Design and patients: This was a single-centre study of 10 consecutive children [five males and five females, mean age: 12.2 +/- 1.0 year]. Evaluation was performed at baseline and on rhGH (mean duration: 10.9 +/- 2.9 months, mean dose: 0.030 +/- 0.002 mg/kg bw/day).
Measurements: HPA function was assessed by serum cortisol levels before and after appropriate provocative stimuli, that is, 1 microg ACTH test (N = 5 patients) or insulin tolerance test (ITT, N = 5 patients), evaluating all children with the same stimulation test both before and during rhGH therapy. Central hypoadrenalism was excluded by the presence of either a peak of > 500 nmol/l or a rise in cortisol levels of > 200 nmol/l, after both tests.

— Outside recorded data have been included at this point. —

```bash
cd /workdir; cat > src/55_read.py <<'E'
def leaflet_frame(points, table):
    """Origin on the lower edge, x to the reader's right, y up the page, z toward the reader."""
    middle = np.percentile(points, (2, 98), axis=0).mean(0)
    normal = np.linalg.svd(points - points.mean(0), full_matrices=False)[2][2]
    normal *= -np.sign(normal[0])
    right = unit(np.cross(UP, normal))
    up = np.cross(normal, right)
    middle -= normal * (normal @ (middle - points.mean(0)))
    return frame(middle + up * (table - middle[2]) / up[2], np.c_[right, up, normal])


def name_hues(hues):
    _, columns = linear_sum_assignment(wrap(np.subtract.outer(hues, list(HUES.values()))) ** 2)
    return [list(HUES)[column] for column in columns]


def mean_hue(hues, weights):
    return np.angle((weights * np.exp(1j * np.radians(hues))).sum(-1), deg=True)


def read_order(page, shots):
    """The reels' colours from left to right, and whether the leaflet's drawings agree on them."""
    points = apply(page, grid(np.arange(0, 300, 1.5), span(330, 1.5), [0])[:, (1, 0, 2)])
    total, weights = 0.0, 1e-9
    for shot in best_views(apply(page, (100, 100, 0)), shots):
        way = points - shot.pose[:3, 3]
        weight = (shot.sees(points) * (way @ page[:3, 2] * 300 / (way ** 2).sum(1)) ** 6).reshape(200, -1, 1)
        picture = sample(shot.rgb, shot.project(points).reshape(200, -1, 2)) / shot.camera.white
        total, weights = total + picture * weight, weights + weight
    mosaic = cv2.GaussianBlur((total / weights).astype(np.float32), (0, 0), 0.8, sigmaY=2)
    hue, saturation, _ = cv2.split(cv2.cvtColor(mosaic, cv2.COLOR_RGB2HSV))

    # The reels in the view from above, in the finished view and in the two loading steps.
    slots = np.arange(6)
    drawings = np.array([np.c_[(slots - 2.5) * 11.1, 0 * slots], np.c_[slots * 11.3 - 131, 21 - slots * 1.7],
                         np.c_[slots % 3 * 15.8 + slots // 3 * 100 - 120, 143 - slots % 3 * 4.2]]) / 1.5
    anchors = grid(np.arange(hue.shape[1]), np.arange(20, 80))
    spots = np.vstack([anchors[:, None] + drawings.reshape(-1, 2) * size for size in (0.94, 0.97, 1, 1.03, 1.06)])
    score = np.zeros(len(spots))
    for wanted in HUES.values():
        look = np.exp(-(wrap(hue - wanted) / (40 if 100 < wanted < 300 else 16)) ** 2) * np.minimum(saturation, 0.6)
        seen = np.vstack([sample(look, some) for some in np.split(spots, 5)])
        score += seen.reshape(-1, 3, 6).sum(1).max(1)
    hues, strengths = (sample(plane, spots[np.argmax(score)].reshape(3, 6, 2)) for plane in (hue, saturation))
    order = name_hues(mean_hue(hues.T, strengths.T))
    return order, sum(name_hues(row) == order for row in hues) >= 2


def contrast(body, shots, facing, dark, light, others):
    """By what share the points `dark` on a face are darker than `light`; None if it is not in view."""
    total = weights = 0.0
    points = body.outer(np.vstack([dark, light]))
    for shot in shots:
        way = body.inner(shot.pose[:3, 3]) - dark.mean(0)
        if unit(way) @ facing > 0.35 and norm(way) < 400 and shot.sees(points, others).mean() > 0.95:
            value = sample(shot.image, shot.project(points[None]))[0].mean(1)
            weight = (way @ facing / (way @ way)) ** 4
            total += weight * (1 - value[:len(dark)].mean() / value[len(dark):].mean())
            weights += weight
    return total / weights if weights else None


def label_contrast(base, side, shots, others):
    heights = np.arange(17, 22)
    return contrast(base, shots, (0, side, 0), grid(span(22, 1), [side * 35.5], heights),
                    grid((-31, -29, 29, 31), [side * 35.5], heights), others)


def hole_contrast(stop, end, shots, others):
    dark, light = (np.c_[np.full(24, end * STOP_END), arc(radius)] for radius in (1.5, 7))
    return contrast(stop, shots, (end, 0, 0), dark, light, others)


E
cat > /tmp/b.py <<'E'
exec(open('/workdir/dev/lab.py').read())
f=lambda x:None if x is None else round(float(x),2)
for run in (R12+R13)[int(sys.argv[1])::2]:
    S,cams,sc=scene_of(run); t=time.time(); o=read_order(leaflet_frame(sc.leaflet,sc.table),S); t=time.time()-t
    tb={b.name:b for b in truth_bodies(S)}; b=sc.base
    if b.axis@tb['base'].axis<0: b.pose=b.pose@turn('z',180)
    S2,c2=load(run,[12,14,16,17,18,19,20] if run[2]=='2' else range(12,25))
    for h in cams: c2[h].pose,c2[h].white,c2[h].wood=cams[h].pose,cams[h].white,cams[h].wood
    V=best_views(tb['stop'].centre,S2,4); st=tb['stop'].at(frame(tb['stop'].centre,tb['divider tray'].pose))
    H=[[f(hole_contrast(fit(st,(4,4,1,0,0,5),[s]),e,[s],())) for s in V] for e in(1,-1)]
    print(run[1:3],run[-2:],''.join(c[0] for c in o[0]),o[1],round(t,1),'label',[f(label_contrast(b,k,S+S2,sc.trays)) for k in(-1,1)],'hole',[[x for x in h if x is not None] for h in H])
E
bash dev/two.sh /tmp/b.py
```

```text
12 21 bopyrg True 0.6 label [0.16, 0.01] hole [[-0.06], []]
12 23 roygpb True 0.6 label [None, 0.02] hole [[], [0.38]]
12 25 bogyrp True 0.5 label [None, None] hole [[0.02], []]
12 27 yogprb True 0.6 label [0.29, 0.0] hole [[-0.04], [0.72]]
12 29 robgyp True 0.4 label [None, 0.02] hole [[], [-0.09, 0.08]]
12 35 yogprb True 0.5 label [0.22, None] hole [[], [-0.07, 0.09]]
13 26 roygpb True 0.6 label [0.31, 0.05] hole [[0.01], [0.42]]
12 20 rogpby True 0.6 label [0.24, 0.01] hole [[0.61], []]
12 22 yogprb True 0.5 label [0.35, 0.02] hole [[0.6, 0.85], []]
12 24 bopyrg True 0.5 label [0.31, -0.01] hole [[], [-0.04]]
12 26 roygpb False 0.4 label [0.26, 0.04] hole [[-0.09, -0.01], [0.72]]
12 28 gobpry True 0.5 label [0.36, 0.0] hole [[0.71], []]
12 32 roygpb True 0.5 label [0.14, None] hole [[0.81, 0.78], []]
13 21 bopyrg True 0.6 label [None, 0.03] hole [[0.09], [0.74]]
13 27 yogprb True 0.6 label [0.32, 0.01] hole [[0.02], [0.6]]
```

Results: On rhGH therapy, serum IGF-I levels normalized, while serum cortisol and ACTH levels did not significantly differ from those recorded at baseline. The mean serum cortisol peak after both provocative tests was not significantly different on rhGH therapy and at baseline (498 +/- 41 vs. 580 +/- 35 nmol/l, respectively, P = 0.06), the mean cortisol rise being 280 +/- 45 and 270 +/- 36 nmol/l on rhGH and at baseline, respectively.
Conclusions: According to the diagnostic criteria, no child became hypoadrenal on rhGH, contrary to what observed in patients with organic GHD, further supporting the view that only in patients with organic multiple pituitary hormone deficiency GHD masks the presence of a hidden central hypoadrenalism.